Graduate School, Beijing University of Chinese Medicine, Beijing, China.
Front Pharmacol. 2022 Jul 25;13:924994. doi: 10.3389/fphar.2022.924994. eCollection 2022.
In the past, systematic reviews (SRs) and meta-analyses (MAs) have been used to assess the efficacy of Chinese herbal medicine (CHM) in the treatment of migraines. However, robust conclusions have not yet been determined because of variations in the methodological and evidence quality of these SRs/MAs. We aimed to assess the methodological and reporting quality of SRs/MAs and evaluate the available evidence of the efficacy of CHM treatment of migraines. We searched eight electronic databases from inception until 10 January 2022, without language restrictions. Two researchers were independently responsible for study screening and data extraction. The methodological and reporting quality of SRs/MAs were assessed using A Measurement Tool to Assess Systematic Reviews (AMSTAR) 2 and Preferred Reporting Items for Systematic Reviews and Meta-analyses (PRISMA).
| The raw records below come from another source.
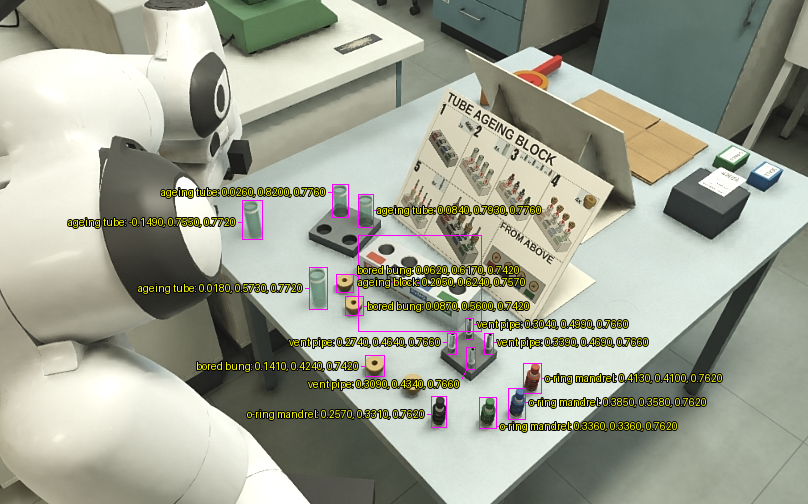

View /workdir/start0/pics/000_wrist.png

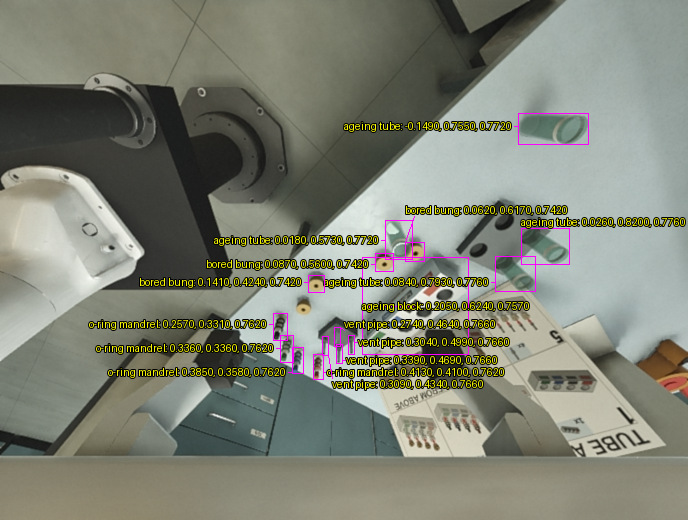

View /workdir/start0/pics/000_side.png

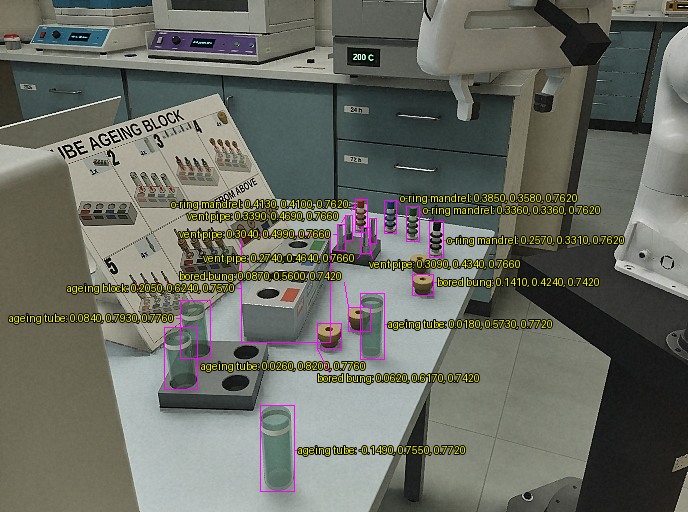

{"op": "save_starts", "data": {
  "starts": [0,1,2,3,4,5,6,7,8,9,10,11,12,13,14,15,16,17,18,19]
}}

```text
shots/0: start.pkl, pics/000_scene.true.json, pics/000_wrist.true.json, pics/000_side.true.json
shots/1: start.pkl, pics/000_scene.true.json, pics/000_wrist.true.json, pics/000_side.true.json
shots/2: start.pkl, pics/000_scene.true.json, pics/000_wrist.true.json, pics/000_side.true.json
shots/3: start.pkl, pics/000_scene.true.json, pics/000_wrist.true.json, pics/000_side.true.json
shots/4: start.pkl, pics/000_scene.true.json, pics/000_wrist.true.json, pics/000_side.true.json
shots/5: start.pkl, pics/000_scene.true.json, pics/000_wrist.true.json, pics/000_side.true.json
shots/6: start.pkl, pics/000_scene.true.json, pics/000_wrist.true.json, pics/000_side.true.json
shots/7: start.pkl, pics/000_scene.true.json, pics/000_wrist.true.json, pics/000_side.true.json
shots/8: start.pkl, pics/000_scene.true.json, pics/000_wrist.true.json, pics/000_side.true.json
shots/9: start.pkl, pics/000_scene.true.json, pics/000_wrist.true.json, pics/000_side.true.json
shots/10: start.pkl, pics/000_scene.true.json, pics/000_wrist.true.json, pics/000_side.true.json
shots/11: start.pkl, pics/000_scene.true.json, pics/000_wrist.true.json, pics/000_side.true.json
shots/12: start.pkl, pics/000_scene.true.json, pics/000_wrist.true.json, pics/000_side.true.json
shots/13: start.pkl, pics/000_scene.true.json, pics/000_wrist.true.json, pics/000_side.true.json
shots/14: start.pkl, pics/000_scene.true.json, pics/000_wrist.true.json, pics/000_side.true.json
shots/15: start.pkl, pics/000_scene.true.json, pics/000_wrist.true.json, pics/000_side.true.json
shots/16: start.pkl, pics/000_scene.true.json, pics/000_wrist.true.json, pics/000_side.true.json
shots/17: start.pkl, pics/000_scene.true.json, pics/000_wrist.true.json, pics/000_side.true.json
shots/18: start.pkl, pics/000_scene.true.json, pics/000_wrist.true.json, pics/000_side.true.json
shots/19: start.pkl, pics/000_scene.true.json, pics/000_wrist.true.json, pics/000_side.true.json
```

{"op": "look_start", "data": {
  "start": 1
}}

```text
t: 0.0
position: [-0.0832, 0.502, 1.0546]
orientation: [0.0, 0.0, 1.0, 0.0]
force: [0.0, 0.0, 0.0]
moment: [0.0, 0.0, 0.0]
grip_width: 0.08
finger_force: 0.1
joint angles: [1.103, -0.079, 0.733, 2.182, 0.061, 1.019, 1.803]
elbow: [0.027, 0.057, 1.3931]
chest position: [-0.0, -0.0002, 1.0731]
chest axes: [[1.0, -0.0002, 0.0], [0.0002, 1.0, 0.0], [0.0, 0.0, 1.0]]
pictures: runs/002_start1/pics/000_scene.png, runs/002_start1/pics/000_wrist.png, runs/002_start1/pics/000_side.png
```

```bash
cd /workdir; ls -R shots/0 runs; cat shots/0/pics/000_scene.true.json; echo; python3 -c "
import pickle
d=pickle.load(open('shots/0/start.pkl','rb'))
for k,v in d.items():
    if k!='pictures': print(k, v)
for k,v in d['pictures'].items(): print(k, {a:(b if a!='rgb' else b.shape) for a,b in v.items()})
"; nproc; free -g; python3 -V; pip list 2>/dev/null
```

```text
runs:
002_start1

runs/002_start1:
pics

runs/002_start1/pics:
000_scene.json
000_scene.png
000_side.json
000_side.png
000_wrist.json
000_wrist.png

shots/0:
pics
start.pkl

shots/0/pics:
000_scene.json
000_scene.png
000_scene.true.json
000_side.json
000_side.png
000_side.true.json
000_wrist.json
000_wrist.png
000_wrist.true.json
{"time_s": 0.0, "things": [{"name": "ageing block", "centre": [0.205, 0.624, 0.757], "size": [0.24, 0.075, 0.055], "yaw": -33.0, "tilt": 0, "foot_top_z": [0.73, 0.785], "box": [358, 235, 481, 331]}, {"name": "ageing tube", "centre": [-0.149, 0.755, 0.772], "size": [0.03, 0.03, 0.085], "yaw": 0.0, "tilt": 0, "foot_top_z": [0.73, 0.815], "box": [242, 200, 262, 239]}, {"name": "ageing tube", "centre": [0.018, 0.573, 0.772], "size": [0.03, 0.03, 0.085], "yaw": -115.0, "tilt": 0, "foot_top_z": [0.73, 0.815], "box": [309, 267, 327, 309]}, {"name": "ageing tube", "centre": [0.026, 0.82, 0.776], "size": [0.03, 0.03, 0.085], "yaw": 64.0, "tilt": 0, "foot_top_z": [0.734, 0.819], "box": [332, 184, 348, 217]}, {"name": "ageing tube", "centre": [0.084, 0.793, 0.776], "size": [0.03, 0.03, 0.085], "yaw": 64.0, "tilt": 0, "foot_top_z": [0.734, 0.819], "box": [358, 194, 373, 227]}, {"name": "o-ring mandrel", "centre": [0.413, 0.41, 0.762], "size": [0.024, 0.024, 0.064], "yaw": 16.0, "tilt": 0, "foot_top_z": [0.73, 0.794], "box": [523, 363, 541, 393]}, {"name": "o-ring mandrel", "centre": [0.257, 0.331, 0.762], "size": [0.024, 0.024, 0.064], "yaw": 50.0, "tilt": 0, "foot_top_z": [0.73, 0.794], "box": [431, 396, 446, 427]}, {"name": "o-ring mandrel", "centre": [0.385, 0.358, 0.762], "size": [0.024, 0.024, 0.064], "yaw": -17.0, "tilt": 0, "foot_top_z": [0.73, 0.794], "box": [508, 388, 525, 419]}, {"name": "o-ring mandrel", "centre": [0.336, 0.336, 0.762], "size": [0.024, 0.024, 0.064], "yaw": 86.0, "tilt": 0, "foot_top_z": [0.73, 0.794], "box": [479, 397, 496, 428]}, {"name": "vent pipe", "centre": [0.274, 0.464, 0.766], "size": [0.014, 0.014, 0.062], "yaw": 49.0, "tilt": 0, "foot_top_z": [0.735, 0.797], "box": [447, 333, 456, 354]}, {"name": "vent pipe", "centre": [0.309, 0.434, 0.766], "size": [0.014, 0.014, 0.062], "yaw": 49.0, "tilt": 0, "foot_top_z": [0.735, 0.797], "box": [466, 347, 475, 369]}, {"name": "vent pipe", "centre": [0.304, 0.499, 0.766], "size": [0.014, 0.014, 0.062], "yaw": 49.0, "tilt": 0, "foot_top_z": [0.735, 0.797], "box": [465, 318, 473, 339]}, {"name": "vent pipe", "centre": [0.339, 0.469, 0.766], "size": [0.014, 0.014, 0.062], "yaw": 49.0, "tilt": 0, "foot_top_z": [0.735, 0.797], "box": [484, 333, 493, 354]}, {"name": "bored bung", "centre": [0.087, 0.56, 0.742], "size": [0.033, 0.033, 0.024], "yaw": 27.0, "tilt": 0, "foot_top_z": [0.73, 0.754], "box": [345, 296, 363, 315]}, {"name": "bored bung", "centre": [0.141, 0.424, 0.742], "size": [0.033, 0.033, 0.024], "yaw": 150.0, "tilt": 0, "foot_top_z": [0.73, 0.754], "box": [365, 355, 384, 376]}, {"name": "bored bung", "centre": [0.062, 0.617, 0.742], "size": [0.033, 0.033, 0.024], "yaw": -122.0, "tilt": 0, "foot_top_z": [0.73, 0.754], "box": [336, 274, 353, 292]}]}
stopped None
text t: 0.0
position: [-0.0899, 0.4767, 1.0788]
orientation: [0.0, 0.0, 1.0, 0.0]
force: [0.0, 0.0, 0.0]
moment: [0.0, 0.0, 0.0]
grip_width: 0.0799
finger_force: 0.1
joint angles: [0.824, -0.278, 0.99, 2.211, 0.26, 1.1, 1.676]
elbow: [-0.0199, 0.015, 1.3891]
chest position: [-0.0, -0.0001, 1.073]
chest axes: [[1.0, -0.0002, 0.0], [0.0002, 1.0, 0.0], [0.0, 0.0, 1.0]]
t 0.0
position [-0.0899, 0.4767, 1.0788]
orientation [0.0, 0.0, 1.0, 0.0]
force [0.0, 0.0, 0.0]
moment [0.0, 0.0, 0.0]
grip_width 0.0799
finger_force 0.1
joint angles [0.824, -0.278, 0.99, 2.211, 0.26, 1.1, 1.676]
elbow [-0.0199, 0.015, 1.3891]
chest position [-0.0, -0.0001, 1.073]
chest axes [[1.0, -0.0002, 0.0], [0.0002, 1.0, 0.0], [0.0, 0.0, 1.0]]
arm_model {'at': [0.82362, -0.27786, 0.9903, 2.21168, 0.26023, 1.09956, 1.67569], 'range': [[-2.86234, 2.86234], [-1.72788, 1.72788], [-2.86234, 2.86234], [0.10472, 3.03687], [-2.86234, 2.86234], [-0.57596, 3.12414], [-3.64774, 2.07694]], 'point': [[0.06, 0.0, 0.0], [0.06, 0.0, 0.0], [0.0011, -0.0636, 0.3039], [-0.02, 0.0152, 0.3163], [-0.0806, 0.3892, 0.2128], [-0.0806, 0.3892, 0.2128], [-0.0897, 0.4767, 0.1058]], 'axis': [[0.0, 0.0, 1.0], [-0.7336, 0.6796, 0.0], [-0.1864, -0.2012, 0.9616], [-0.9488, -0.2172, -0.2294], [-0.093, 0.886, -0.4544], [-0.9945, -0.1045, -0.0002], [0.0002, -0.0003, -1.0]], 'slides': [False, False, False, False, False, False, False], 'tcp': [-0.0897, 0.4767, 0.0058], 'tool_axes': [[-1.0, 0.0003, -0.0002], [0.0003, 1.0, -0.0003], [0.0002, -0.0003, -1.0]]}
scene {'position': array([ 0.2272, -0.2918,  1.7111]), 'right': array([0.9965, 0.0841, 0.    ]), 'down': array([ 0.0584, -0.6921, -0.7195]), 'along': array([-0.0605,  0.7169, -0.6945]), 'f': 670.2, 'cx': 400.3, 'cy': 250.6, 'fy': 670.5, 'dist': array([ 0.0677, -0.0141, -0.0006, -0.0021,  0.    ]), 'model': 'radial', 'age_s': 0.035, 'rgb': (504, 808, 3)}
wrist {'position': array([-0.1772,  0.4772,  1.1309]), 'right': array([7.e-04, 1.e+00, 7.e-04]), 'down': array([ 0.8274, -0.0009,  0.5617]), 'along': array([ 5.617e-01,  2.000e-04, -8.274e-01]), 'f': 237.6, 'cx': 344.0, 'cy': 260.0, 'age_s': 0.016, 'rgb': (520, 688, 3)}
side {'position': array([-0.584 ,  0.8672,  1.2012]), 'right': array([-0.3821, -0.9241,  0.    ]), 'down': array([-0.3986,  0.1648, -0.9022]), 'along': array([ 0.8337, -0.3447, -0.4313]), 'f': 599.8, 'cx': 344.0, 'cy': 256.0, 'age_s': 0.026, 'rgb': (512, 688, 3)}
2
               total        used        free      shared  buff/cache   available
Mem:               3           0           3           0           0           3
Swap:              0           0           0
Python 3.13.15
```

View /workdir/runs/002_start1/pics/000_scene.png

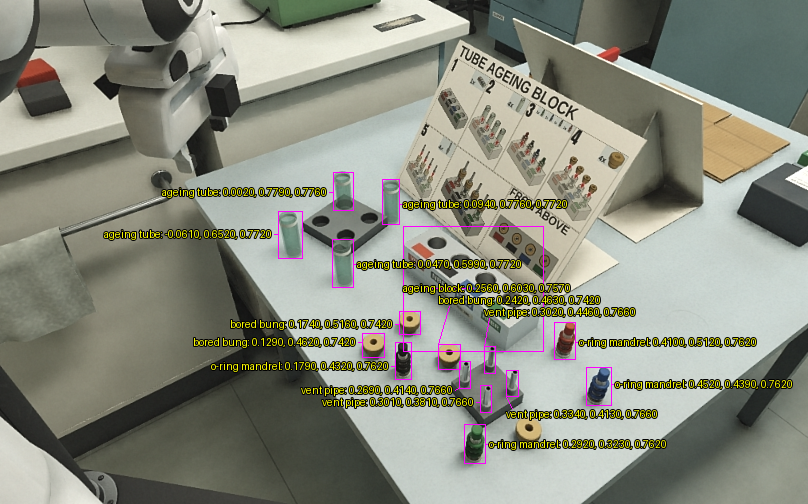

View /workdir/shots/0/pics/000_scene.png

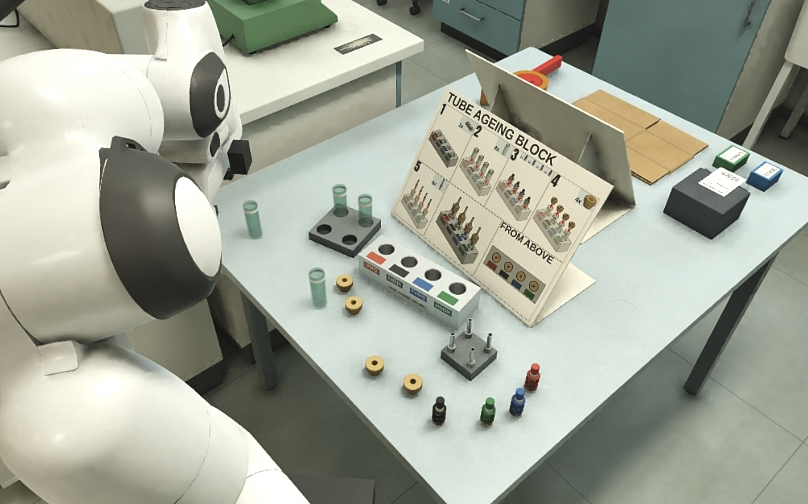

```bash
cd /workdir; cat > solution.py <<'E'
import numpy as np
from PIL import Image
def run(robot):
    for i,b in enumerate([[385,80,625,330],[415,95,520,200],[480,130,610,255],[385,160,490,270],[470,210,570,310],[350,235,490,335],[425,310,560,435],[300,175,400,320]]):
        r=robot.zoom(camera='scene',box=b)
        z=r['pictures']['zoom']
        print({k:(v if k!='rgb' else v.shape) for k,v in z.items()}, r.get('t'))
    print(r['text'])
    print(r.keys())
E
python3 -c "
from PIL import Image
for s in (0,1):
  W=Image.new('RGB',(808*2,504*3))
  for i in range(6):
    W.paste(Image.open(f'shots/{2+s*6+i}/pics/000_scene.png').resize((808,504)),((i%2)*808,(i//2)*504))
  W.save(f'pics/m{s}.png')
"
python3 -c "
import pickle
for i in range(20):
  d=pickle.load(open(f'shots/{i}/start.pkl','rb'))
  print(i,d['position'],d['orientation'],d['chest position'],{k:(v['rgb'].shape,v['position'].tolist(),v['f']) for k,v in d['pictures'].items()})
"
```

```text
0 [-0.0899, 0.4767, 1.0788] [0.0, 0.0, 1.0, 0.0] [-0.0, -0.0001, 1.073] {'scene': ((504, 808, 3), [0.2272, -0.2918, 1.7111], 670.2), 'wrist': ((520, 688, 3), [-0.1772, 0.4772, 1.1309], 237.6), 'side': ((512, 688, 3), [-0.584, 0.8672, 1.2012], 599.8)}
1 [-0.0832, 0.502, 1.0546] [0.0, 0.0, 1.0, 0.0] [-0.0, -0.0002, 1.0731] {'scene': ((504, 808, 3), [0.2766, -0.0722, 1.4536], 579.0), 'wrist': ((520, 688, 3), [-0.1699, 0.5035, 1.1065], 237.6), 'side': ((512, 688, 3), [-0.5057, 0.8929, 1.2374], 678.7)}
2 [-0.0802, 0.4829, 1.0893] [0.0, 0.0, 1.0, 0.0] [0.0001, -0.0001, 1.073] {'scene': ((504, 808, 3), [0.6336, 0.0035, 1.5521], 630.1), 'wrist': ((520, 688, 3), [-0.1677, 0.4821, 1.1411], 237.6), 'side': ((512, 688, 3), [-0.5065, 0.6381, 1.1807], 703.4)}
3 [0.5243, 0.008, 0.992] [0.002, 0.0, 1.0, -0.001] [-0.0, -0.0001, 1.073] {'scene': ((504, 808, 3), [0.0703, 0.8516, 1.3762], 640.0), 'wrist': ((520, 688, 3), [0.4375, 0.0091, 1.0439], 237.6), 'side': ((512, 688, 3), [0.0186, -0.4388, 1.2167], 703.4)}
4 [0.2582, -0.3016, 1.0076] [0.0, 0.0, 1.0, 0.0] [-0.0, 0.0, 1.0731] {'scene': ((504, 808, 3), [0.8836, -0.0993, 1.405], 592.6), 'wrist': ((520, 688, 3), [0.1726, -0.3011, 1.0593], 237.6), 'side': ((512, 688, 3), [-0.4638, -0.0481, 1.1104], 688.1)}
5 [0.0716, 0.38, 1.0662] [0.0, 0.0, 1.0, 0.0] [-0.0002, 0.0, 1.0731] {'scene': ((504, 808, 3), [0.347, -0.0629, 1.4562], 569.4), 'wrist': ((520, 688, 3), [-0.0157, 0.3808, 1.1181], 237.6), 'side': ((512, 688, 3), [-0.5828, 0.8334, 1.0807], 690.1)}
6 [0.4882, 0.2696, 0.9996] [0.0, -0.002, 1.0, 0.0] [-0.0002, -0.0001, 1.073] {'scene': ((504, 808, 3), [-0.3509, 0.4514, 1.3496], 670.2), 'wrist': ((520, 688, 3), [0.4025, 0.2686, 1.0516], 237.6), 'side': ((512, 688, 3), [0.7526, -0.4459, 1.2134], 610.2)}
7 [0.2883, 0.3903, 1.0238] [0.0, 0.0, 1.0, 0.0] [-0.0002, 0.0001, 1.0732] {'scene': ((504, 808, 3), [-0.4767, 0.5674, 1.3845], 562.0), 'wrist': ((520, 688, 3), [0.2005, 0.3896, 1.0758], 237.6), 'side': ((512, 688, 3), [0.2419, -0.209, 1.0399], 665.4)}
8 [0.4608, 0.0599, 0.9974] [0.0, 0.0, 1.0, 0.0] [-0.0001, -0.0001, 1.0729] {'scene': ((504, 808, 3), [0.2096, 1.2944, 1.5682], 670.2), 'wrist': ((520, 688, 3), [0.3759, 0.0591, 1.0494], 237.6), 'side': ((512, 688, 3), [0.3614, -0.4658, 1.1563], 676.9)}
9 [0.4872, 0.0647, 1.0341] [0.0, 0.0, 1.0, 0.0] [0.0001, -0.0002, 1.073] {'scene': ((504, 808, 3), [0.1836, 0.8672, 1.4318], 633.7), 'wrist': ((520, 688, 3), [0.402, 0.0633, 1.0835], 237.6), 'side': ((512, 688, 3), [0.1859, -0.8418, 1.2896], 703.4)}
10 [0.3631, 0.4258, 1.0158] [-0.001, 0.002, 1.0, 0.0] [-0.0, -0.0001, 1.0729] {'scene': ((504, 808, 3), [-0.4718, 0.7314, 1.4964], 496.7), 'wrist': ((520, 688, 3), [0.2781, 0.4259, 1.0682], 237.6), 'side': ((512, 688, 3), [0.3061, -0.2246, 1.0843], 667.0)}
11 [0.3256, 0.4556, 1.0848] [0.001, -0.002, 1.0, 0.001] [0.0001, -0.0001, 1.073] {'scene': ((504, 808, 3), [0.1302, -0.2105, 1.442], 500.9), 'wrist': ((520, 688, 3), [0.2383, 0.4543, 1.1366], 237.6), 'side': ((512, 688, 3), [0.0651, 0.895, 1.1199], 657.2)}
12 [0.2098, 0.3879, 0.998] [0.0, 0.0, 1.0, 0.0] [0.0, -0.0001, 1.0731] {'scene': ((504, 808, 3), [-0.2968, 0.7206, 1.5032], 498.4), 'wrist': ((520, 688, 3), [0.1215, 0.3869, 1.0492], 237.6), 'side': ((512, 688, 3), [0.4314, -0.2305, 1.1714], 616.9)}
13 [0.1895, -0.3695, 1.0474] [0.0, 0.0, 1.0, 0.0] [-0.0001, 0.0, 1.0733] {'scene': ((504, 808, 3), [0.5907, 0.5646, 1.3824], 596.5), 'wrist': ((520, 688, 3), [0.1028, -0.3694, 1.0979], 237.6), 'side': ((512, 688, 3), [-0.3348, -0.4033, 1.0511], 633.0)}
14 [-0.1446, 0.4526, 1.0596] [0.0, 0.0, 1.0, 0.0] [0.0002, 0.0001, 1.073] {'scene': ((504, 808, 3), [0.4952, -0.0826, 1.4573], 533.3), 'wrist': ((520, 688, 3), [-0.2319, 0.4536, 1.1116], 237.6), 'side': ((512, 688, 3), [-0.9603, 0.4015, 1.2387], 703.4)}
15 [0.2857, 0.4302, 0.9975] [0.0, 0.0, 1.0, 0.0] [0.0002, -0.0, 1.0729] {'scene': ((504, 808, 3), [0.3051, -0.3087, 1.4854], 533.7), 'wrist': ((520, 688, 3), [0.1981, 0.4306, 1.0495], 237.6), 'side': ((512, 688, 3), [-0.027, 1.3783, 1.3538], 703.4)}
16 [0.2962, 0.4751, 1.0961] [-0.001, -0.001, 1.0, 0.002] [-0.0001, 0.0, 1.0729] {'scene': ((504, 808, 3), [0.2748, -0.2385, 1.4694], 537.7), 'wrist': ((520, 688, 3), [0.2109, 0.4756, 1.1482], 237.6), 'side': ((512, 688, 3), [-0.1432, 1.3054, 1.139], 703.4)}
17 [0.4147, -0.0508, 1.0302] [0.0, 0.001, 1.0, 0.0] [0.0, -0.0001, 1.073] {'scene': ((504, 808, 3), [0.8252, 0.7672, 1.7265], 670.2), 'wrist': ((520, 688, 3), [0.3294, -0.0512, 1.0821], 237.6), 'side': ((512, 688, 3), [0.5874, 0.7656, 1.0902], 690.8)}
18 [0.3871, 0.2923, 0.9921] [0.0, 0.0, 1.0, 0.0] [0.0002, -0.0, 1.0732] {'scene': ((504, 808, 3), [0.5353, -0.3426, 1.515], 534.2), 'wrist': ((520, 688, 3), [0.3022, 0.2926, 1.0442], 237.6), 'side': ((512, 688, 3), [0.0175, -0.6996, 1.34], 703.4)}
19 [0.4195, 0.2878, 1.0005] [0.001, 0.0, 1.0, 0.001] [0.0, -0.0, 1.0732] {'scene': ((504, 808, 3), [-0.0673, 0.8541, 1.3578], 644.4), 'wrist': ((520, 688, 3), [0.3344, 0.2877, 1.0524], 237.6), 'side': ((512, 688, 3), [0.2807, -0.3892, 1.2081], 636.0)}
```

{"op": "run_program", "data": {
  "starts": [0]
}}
The evidence quality of included SRs/MAs was evaluated by Grading of Recommendations Assessment, Development and Evaluation (GRADE). In addition, a descriptive analysis of the included SRs/MAs was included. Sixteen SRs/MAs, including 69 outcomes, were finally included in this overview. Data synthesis of the included SRs/MAs outcomes showed that CHM plus Western medicine (WM) was beneficial in the improvement of migraines. In comparison, there was conflicting evidence for the effectiveness of CHM used alone. CHM was better than WM in improving responder rate and acute medication usage and was superior to placebo in improving migraine days, responder rate, and migraine duration. However, there was insufficient evidence to verify the effectiveness of CHM for migraine treatment regarding pain severity and migraine frequency. All the included SRs/MAs showed extremely low methodological and reporting quality. The results of the GRADE system indicated that the quality of most of the pooled evidence was very low. CHM may be beneficial in improving migraines and can be used as a complementary therapy. However, we should treat the conclusions of the evaluated SRs/MAs cautiously because of the low quality of evidence. Future SRs/MAs should focus on improving methodological and reporting quality. High-quality randomized controlled trials (RCTs) are needed to provide strong evidence for the efficacy of CHM treatment of migraines.
过去,系统评价(SRs)和荟萃分析(MAs)已被用于评估中药(CHM)治疗偏头痛的疗效。然而,由于这些SRs/MAs在方法学和证据质量上存在差异,尚未得出有力的结论。我们旨在评估SRs/MAs的方法学和报告质量,并评估中药治疗偏头痛疗效的现有证据。我们检索了8个电子数据库,从建库至2022年1月10日,无语言限制。两名研究人员独立负责研究筛选和数据提取。使用系统评价评估测量工具(AMSTAR)2和系统评价与荟萃分析优先报告项目(PRISMA)评估SRs/MAs的方法学和报告质量。通过推荐分级评估、制定和评价(GRADE)评估纳入的SRs/MAs的证据质量。此外,还对纳入的SRs/MAs进行了描述性分析。本综述最终纳入了16项SRs/MAs,包括69个结局。纳入的SRs/MAs结局的数据综合显示,中药联合西药(WM)有助于改善偏头痛。相比之下,关于单独使用中药有效性的证据存在冲突。在改善缓解率和急性药物使用方面,中药优于西药,在改善偏头痛天数、缓解率和偏头痛持续时间方面优于安慰剂。然而,关于疼痛严重程度和偏头痛发作频率,尚无足够证据证实中药治疗偏头痛的有效性。所有纳入的SRs/MAs均显示出极低的方法学和报告质量。GRADE系统的结果表明,大多数汇总证据的质量非常低。中药可能有助于改善偏头痛,可作为辅助治疗方法。然而,由于证据质量低,我们应谨慎对待所评估的SRs/MAs的结论。未来的SRs/MAs应注重提高方法学和报告质量。需要高质量的随机对照试验(RCTs)为中药治疗偏头痛的疗效提供有力证据。